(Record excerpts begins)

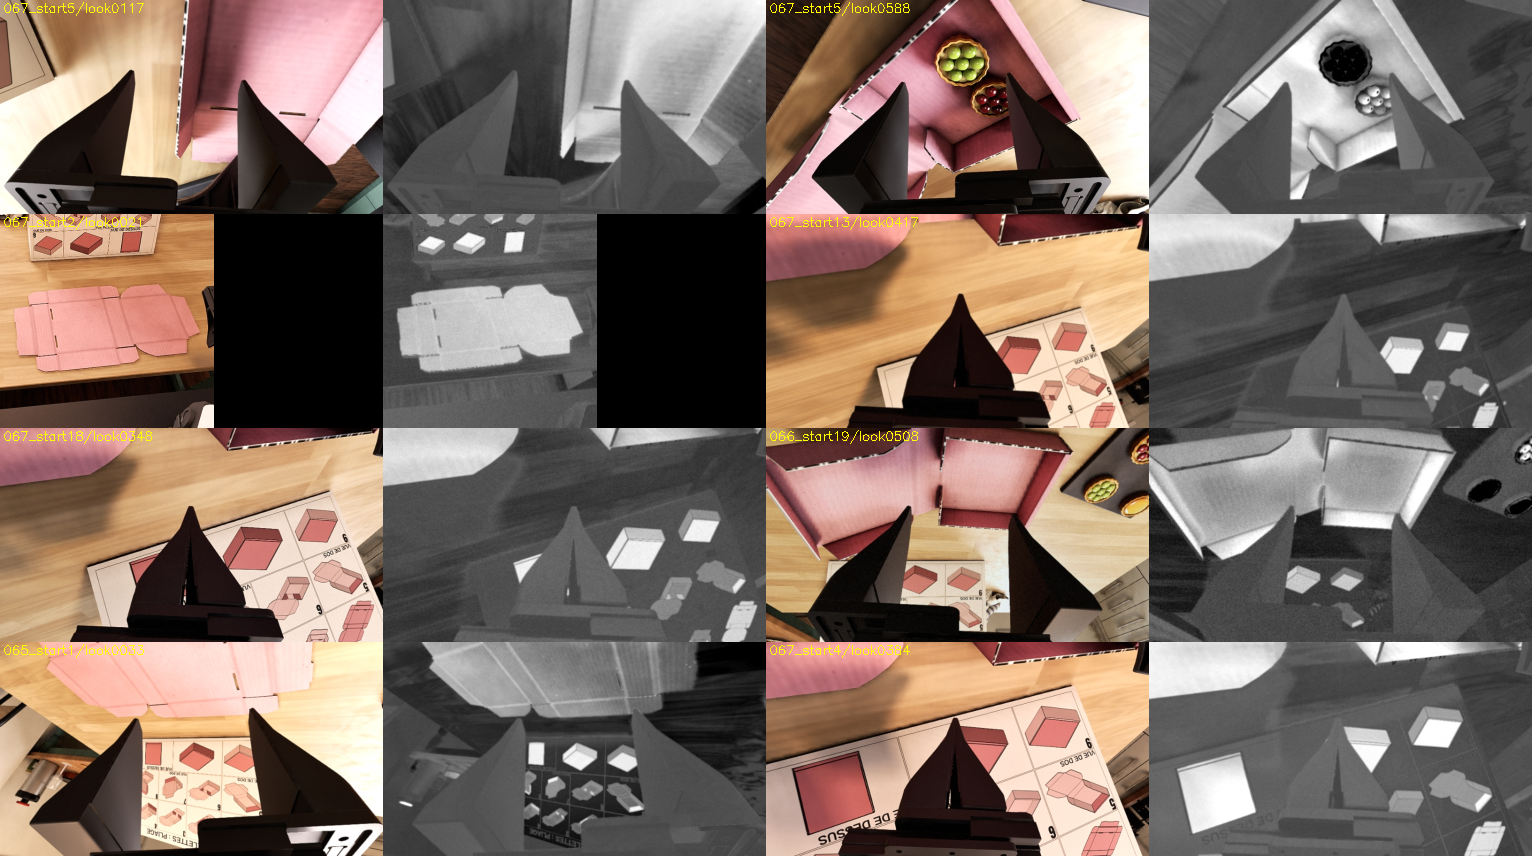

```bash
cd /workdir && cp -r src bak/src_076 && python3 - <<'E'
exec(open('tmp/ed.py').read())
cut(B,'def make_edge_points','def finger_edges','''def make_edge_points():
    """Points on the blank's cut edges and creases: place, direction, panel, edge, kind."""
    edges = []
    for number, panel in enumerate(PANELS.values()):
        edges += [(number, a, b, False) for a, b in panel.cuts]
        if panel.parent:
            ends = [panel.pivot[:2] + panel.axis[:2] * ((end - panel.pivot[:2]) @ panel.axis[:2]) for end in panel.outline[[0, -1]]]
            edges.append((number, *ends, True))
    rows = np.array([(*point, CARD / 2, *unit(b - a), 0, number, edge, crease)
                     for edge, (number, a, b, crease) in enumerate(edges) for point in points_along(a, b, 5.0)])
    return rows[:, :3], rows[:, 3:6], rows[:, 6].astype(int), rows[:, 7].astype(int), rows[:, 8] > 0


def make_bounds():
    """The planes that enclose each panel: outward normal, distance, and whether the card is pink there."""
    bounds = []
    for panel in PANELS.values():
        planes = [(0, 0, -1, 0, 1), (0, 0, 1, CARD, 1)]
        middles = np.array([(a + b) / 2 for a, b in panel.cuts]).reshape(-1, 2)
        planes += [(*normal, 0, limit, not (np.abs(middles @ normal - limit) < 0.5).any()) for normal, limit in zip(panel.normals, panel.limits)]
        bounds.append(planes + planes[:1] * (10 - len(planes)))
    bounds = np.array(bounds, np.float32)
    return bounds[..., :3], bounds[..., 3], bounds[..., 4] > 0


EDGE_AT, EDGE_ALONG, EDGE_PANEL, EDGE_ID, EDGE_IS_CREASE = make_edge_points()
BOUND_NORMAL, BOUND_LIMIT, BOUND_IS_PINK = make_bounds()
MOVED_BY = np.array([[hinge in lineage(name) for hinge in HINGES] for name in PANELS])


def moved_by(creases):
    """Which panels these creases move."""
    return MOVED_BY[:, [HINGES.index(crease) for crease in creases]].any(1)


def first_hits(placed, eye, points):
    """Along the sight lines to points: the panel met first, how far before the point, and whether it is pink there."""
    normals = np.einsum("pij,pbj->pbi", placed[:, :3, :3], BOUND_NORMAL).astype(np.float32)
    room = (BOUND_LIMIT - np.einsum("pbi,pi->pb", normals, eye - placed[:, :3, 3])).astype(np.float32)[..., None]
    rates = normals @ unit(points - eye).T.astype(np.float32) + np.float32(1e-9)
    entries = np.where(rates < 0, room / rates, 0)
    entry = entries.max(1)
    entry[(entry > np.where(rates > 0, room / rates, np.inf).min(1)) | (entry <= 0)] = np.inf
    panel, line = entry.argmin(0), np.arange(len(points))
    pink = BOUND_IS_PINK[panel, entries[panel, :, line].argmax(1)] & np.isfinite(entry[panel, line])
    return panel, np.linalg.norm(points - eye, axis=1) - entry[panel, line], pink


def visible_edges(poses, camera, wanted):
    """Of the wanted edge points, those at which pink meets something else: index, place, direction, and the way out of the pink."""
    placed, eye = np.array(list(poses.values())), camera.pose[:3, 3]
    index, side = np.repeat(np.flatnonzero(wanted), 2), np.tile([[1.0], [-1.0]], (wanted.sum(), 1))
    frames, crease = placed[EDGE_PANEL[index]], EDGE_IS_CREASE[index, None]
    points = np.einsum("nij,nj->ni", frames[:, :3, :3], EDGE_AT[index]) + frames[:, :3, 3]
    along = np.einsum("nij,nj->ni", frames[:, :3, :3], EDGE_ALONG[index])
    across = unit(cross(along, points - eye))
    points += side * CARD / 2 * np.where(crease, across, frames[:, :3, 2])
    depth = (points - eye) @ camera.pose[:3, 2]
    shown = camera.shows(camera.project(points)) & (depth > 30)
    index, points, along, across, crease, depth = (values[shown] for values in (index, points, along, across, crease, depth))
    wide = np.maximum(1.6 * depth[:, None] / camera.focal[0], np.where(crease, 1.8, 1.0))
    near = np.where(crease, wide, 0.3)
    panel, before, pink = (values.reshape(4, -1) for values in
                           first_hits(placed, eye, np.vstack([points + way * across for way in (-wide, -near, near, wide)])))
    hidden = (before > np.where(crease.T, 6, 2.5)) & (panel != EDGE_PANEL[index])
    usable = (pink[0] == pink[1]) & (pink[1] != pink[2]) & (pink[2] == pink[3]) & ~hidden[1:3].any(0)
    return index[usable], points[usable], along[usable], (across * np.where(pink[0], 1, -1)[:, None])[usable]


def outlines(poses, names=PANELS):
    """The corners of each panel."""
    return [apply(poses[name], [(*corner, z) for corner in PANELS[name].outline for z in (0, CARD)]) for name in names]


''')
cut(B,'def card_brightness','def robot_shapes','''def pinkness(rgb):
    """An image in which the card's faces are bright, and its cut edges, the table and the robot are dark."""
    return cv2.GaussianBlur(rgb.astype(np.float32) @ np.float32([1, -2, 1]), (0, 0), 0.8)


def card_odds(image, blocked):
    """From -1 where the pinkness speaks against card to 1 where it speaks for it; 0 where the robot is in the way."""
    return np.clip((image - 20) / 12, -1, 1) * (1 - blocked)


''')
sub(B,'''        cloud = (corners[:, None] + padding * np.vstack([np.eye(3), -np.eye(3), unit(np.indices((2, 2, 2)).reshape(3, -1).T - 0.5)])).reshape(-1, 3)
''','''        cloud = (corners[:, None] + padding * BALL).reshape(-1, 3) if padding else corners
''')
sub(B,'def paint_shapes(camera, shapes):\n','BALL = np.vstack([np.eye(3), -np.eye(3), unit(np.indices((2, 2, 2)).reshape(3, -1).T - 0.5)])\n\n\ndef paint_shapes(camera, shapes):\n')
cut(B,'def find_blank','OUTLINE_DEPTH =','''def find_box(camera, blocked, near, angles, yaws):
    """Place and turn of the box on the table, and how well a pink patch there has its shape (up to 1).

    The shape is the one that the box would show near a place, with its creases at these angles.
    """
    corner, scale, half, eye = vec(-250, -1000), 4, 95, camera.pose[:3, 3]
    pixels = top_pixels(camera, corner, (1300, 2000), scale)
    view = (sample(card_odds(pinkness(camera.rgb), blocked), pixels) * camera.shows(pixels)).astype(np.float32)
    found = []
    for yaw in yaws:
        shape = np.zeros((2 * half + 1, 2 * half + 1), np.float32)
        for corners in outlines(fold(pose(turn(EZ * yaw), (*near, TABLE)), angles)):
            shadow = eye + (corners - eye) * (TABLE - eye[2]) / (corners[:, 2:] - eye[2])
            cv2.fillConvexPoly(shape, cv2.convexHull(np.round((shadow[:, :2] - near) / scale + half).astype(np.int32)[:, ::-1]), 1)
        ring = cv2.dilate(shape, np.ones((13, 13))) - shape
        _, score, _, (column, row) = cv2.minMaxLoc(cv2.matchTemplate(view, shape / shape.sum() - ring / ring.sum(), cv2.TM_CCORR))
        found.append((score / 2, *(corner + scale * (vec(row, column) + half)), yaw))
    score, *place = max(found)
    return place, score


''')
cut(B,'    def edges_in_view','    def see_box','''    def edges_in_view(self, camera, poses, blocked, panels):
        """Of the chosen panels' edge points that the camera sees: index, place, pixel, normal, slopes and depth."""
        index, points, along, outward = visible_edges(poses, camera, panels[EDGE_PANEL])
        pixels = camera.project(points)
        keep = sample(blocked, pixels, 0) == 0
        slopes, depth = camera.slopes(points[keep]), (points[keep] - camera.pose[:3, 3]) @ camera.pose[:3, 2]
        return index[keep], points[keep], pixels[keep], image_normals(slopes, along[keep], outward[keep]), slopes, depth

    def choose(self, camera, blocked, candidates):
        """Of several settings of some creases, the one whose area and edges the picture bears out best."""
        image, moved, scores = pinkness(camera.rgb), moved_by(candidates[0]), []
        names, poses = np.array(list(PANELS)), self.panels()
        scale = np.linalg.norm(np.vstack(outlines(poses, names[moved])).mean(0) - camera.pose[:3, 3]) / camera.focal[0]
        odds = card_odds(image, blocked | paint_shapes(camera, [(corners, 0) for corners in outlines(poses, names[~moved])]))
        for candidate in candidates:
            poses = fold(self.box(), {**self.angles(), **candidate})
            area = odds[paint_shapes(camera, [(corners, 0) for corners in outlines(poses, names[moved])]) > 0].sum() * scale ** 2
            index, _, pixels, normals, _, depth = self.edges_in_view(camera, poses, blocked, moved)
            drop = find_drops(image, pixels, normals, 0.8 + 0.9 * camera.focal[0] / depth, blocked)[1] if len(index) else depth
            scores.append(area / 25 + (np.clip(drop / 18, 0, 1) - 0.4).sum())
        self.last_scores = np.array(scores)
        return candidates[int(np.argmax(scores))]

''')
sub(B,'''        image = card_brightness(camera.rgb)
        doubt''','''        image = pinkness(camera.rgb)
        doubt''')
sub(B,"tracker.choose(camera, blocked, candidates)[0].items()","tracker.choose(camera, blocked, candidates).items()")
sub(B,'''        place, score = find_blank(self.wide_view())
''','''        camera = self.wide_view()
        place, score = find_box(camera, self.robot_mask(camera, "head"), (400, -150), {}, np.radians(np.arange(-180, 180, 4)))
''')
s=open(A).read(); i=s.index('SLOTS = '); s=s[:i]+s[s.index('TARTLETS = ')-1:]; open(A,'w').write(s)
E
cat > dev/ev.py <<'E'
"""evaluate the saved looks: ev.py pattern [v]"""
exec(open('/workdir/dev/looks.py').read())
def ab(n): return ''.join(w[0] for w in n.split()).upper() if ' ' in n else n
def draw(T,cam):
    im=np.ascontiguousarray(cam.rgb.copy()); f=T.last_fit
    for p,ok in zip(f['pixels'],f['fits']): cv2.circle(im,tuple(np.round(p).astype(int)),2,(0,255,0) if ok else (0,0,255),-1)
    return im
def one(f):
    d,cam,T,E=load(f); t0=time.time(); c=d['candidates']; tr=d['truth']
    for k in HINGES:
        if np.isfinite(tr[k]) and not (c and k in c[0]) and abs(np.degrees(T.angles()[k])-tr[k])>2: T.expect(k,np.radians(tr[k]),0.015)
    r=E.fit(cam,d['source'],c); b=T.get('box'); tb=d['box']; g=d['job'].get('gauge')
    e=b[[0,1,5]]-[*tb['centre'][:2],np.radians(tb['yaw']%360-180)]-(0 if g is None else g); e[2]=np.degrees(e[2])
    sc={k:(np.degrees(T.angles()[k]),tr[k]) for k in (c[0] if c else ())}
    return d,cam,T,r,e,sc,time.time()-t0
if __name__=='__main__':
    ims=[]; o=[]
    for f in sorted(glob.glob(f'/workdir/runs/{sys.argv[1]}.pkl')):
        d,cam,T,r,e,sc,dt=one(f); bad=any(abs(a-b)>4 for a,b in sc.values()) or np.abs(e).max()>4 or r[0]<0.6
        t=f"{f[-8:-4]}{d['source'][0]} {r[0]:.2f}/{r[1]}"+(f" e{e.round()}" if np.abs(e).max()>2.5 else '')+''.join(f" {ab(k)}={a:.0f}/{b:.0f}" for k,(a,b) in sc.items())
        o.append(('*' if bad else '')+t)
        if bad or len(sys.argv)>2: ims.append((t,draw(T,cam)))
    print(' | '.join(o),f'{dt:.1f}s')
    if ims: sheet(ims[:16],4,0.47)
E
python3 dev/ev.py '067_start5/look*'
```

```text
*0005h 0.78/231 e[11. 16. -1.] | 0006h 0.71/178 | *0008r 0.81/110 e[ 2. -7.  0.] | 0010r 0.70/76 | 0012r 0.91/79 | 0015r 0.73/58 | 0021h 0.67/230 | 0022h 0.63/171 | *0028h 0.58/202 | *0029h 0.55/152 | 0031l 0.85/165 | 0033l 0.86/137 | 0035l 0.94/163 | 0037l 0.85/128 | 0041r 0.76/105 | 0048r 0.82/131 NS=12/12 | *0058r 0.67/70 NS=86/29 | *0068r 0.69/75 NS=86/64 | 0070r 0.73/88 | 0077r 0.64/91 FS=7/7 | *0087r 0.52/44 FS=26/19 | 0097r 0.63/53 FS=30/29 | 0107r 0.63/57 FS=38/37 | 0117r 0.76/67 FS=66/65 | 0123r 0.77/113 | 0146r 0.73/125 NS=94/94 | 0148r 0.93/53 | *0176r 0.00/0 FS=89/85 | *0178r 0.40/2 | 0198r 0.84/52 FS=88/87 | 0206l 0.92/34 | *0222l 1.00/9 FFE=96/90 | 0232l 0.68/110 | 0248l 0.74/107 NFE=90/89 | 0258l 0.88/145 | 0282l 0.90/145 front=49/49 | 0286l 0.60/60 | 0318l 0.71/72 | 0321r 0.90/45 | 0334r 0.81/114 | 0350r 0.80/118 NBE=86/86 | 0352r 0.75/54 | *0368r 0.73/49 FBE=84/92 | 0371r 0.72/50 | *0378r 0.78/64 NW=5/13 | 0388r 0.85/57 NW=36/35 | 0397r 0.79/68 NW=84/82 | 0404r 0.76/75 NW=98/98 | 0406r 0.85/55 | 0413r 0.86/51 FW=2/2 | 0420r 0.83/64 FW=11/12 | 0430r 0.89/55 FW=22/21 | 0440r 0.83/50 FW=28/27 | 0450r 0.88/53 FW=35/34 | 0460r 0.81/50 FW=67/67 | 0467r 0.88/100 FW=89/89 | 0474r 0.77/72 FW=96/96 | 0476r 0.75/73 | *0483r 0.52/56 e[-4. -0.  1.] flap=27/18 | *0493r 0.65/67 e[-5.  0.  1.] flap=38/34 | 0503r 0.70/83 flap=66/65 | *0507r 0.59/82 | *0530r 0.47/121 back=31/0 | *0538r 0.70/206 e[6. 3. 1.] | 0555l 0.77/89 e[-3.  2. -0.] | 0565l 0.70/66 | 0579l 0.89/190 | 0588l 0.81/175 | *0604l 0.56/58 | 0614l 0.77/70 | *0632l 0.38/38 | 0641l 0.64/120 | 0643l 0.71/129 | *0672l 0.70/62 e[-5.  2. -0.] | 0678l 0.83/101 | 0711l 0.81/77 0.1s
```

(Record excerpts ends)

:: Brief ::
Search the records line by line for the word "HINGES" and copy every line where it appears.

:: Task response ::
MOVED_BY = np.array([[hinge in lineage(name) for hinge in HINGES] for name in PANELS])
    return MOVED_BY[:, [HINGES.index(crease) for crease in creases]].any(1)
    for k in HINGES:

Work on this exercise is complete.